GOODBYE FOR REAL...
People has been asking me what happened to me due to recent status updates and twitter.
Thank you for your concern but I will be fine. Because I know I will move on for sure this time.
I promise myself that I wouldn't look back.
Won't go on details bout what happened because someone find me THREATENING. And being said, this someone was a very close friend of mine.
So I won't exactly explain bout what had happened. But in overall. This Friendship is officially over.
I won't mention who because those who know me will obviously know.
This time, I am feeling hurt and disappointed at the same time.

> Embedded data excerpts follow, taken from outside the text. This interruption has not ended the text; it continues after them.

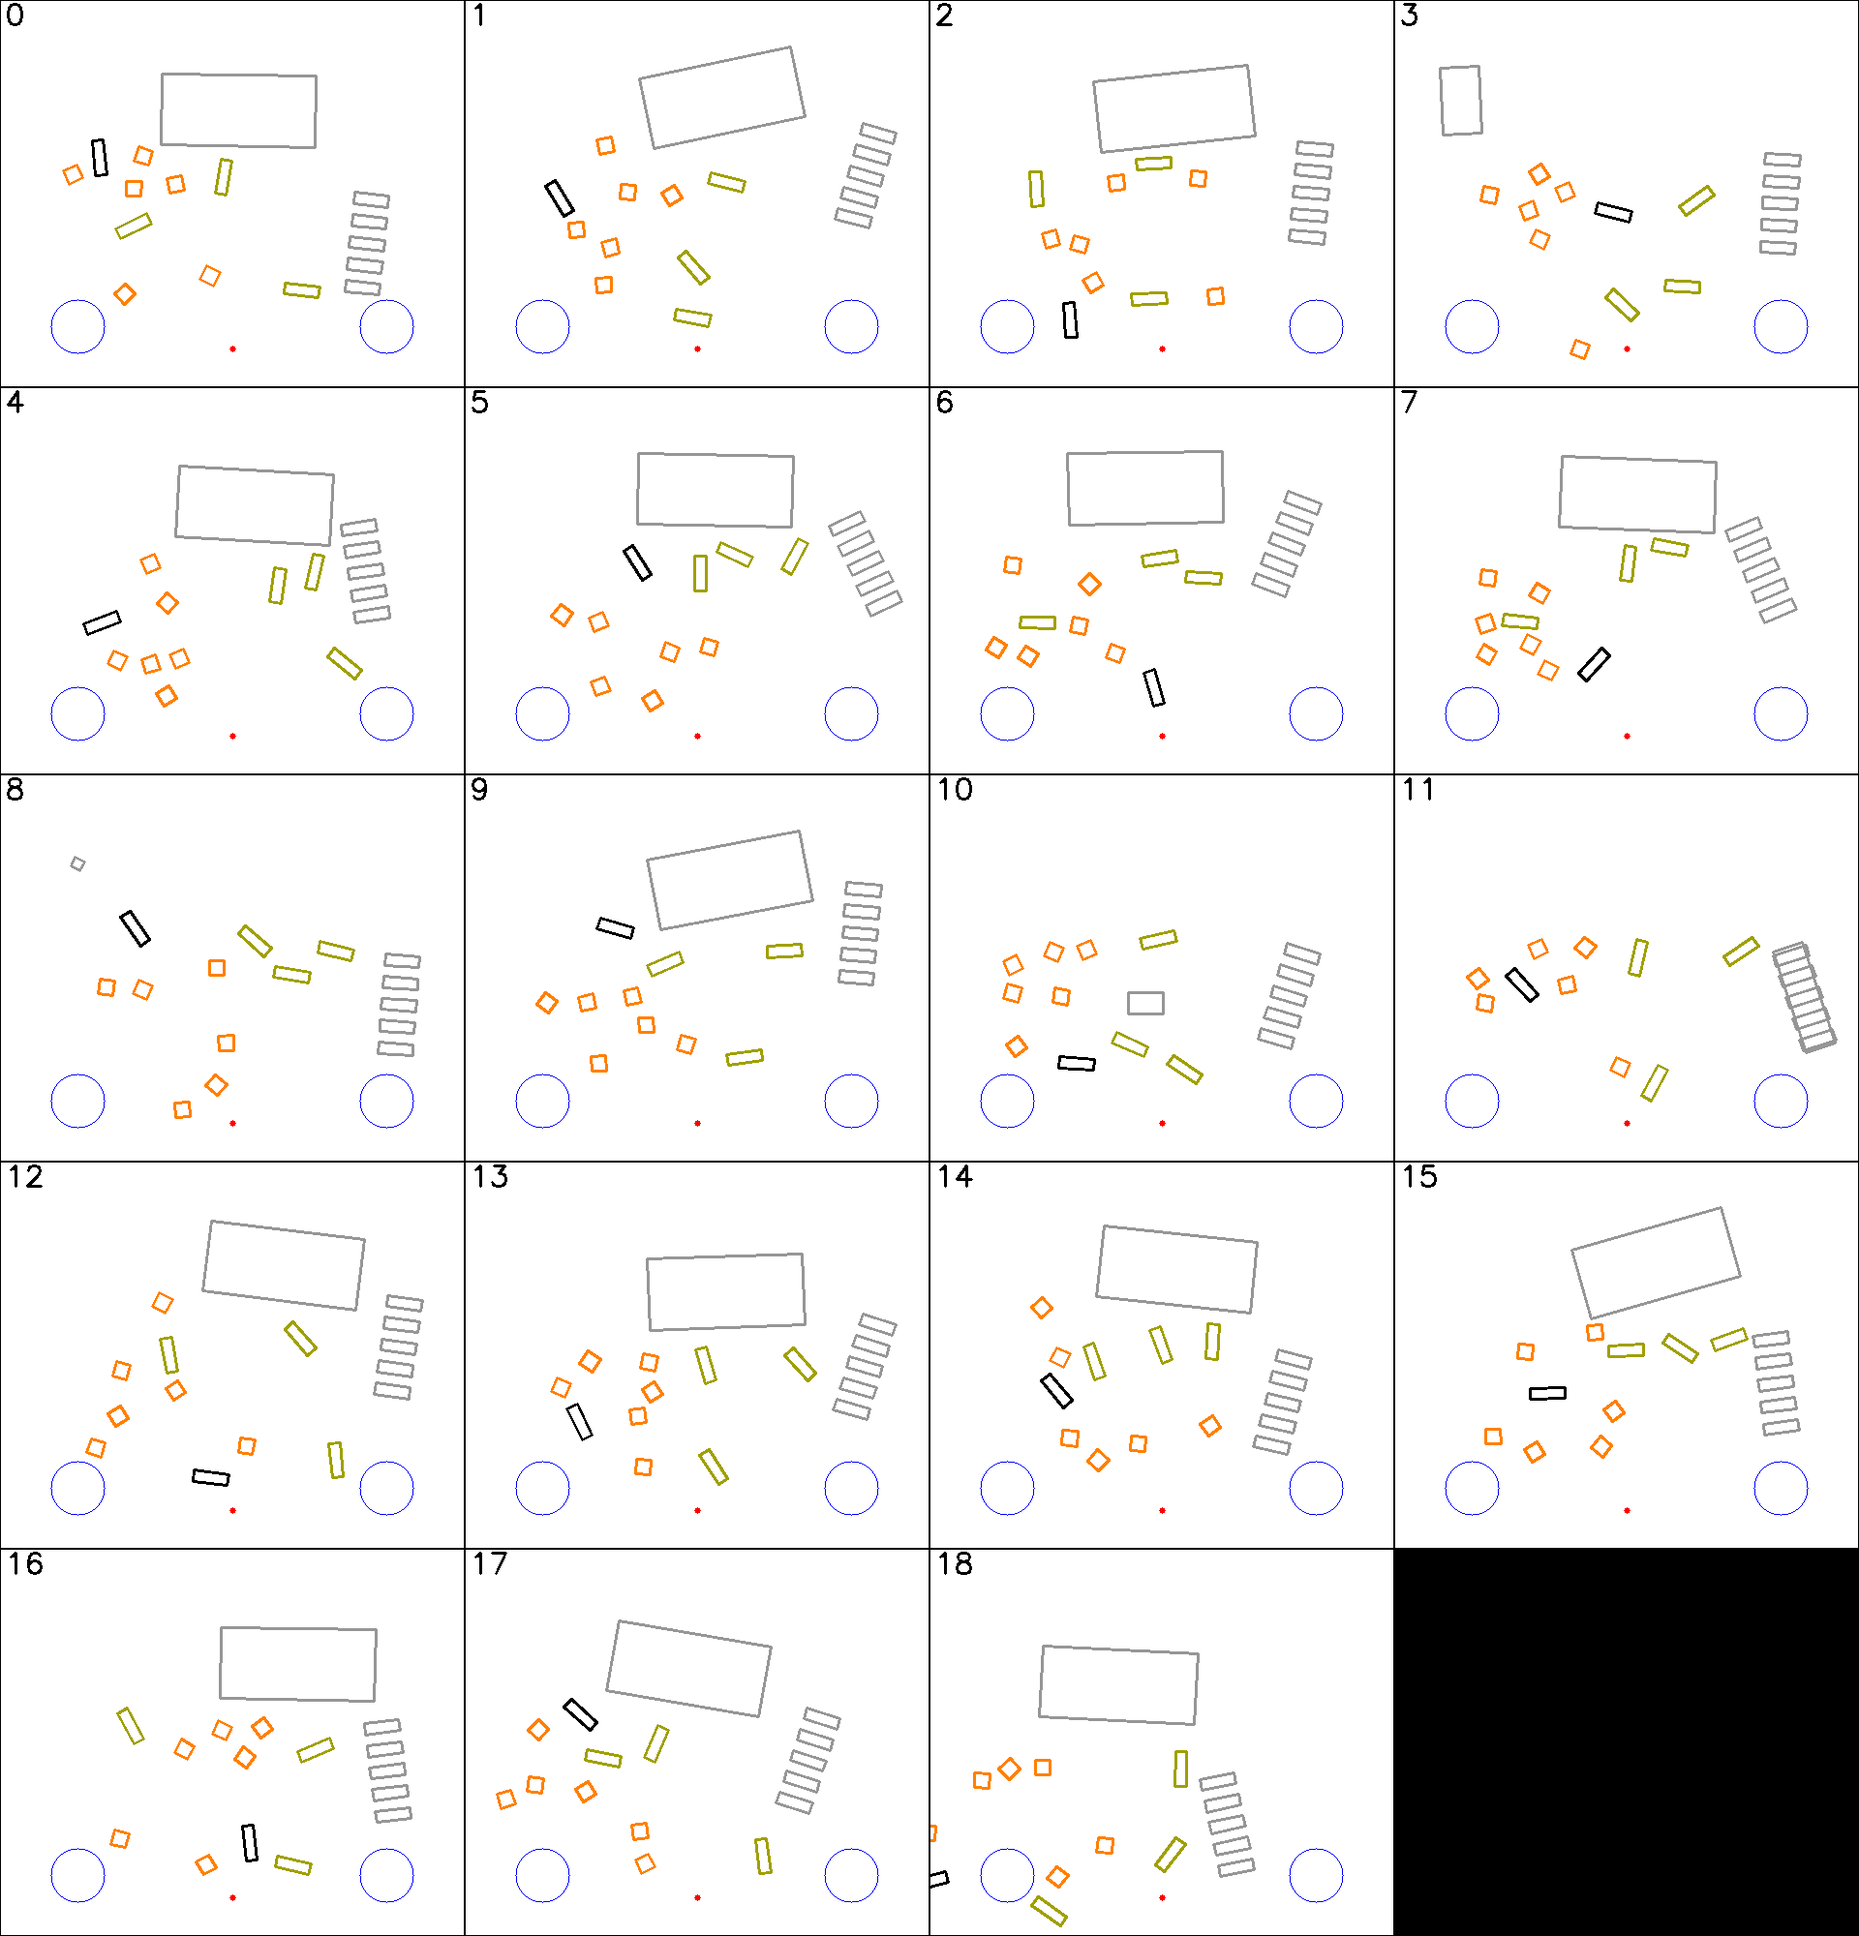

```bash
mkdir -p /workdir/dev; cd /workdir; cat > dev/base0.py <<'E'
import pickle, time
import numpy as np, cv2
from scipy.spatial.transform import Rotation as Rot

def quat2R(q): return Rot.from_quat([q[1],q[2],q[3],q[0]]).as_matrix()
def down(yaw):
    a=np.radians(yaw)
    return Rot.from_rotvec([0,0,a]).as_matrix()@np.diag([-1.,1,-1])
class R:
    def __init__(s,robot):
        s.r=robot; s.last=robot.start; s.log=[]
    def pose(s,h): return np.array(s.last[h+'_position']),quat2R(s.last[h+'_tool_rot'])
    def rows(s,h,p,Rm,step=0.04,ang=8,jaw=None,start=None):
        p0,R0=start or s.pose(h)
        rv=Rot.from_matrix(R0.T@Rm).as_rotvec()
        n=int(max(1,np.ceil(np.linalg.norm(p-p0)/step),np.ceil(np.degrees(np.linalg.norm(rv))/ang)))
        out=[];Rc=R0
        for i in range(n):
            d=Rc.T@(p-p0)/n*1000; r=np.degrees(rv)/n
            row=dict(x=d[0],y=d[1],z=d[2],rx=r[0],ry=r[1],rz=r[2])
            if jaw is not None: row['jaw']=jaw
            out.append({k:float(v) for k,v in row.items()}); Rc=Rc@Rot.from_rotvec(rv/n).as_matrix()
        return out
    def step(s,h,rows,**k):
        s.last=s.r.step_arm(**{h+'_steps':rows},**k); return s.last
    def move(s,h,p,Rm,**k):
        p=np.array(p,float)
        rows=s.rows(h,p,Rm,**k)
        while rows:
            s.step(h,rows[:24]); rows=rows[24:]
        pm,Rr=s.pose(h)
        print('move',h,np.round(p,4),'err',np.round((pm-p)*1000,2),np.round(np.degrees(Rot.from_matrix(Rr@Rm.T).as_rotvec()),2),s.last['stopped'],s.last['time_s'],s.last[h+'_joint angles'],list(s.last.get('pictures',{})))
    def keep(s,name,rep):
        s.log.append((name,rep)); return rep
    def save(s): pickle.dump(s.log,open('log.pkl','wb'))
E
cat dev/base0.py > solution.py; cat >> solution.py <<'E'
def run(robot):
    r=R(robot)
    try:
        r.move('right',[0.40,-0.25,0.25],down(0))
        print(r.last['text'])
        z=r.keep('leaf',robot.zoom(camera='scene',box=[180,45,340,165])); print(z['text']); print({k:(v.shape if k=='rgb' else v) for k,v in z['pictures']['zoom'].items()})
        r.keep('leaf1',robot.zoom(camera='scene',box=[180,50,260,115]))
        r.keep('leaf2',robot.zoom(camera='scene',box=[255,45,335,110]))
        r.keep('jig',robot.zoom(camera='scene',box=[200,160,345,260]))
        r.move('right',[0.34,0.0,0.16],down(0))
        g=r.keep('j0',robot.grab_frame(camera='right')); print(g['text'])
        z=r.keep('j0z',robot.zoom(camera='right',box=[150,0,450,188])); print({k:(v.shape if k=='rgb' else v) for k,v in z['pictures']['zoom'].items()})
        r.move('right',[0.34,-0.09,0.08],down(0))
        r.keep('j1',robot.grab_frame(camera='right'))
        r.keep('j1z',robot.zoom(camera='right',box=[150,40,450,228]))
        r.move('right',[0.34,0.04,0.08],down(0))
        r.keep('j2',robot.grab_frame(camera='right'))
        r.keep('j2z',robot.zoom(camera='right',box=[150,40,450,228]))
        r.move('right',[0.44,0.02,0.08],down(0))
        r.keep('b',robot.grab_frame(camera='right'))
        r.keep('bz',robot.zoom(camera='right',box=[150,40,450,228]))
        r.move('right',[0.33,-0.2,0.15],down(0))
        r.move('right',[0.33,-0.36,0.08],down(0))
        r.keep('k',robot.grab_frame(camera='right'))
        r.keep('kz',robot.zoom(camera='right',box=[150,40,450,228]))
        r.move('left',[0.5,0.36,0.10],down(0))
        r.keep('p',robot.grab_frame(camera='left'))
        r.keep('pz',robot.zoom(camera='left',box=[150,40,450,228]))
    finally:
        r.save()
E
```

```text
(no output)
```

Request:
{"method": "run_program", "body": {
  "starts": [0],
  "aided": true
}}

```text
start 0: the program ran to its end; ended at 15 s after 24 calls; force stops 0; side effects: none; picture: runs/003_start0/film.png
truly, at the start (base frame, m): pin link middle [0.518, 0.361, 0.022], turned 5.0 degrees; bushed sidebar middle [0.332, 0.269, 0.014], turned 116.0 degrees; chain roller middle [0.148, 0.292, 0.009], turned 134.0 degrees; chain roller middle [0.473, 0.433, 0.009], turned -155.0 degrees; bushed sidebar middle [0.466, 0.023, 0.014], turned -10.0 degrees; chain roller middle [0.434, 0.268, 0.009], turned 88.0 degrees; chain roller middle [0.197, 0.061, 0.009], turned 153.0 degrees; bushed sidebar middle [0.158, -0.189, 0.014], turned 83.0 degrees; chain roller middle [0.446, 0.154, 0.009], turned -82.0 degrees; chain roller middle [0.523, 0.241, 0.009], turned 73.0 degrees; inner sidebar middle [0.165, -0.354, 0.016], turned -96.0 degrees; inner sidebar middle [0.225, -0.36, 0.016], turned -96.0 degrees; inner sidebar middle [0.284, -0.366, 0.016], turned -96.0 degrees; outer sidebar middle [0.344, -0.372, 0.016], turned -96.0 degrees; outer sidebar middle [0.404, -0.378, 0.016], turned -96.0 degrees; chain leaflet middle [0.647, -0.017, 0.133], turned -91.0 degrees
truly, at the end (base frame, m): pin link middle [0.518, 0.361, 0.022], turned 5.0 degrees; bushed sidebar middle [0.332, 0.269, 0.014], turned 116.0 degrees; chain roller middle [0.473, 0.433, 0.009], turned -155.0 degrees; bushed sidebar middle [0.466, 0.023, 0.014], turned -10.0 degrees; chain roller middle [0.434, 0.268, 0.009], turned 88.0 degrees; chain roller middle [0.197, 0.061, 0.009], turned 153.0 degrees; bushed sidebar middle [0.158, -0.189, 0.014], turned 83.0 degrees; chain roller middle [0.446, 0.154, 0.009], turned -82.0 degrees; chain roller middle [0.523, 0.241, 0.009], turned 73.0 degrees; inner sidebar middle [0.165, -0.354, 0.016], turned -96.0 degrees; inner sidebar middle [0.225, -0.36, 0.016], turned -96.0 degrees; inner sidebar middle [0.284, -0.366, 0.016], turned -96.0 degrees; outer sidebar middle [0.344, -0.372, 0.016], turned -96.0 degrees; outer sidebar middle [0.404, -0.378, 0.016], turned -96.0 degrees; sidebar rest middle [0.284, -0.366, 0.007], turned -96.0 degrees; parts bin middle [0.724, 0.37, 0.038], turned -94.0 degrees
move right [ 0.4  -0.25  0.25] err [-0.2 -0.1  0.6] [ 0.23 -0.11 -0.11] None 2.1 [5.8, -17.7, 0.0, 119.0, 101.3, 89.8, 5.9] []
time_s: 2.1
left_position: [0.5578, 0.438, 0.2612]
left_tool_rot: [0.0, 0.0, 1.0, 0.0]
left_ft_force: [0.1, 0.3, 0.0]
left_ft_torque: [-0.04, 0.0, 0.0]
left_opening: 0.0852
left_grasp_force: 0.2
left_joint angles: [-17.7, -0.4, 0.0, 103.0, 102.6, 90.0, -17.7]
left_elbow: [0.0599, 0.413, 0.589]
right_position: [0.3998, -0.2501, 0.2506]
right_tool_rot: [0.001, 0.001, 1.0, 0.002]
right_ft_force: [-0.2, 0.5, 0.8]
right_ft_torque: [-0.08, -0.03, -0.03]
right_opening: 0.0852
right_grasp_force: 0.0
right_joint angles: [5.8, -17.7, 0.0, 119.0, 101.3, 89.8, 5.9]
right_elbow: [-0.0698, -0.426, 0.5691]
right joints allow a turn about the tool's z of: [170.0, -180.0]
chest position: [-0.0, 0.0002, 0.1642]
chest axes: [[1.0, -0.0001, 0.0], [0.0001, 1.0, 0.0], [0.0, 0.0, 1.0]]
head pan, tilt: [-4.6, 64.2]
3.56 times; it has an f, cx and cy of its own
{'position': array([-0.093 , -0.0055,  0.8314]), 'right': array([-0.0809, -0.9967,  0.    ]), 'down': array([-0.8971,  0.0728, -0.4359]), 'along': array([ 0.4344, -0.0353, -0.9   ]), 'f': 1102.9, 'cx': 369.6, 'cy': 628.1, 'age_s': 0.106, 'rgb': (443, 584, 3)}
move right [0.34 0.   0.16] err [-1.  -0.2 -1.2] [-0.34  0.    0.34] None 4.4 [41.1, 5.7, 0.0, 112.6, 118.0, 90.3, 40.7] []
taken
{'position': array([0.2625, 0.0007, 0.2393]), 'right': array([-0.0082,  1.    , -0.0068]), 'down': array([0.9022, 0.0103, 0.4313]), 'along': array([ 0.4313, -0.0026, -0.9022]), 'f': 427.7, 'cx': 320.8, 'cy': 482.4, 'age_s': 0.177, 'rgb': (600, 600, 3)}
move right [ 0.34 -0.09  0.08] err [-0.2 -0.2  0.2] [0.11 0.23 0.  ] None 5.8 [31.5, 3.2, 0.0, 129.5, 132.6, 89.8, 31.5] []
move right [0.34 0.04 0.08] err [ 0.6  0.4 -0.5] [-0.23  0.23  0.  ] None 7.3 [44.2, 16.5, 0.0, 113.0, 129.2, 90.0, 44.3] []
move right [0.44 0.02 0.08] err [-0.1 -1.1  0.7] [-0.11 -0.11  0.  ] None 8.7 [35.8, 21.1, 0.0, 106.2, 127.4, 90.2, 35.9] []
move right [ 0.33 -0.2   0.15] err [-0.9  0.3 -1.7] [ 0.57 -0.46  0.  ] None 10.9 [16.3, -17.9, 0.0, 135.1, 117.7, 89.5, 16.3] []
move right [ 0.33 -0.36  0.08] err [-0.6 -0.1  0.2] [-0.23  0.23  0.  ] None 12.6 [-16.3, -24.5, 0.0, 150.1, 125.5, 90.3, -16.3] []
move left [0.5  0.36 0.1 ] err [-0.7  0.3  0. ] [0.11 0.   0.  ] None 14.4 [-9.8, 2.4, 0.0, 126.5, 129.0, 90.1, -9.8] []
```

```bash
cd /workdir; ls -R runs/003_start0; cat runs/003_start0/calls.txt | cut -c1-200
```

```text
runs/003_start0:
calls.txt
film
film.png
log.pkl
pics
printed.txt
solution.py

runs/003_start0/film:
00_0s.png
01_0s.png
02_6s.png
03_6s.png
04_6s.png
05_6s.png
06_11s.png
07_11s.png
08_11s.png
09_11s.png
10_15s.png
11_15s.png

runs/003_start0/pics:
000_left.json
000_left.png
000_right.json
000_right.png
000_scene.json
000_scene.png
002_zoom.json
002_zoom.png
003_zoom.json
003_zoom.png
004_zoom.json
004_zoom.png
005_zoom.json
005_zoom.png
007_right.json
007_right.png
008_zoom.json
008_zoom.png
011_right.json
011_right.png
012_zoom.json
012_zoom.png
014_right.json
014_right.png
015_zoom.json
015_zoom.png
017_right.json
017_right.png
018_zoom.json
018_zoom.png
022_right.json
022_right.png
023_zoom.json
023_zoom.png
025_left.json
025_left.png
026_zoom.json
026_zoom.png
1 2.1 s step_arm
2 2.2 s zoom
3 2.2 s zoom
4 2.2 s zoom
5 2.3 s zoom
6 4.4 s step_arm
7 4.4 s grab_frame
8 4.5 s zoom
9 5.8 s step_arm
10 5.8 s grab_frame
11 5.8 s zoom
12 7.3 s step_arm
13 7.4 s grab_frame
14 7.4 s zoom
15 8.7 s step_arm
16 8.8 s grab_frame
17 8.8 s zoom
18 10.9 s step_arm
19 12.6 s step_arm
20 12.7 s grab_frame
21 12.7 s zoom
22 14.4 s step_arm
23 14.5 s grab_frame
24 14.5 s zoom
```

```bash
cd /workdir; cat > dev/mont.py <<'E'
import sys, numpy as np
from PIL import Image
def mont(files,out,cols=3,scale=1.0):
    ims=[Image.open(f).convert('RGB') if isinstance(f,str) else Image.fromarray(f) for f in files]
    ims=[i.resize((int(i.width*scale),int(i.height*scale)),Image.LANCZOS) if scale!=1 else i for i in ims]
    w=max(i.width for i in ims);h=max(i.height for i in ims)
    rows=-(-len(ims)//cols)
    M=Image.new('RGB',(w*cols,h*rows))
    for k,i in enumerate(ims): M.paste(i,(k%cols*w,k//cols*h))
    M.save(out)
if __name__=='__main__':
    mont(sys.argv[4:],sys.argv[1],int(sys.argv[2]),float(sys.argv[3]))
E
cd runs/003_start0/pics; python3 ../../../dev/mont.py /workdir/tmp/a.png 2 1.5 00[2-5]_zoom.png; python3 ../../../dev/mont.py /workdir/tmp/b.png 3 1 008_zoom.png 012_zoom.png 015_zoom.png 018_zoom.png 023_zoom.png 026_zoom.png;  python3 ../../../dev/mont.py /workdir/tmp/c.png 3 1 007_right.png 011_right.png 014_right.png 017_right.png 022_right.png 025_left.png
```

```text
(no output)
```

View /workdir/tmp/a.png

If she thinks that I am cruel towards her because of money issue, then I am sure that she don't know me well at all. This time, I dont fight for myself, I fight for people who are involved, people who are innocent and understanding.
Its my responsibilities. They trust me so I am doing whatever it takes and not to lose that kind of trust.
I don't find it necessary to explain anything to her because I don't think she will be bothered bout what I've got to say. And of course I won't expect her to listen because of her current situation she is in.
When everyone around me doubts her. I still stand on my ground to trust her completely.
I don't know what to do to get back this friendship anymore. I just let it go.
Its not because my feelings are not strong enough to hold on to it, but its because I am just too tired to hang on for so long. I just find it no point anymore. Getting hurt over and over again.
People always find it weird why am I so persistent towards this friendship? Am I in love with her..( Like seriously??)
I would say, I love her as a friend, like any other close/best friends would do the same, IF this happened between me with any of my best friends, I would feel the same.
So she is not the only friend that I choose to hang on for so long.
Even things happened with me and other close friends of mine, but we still managed to pull it through.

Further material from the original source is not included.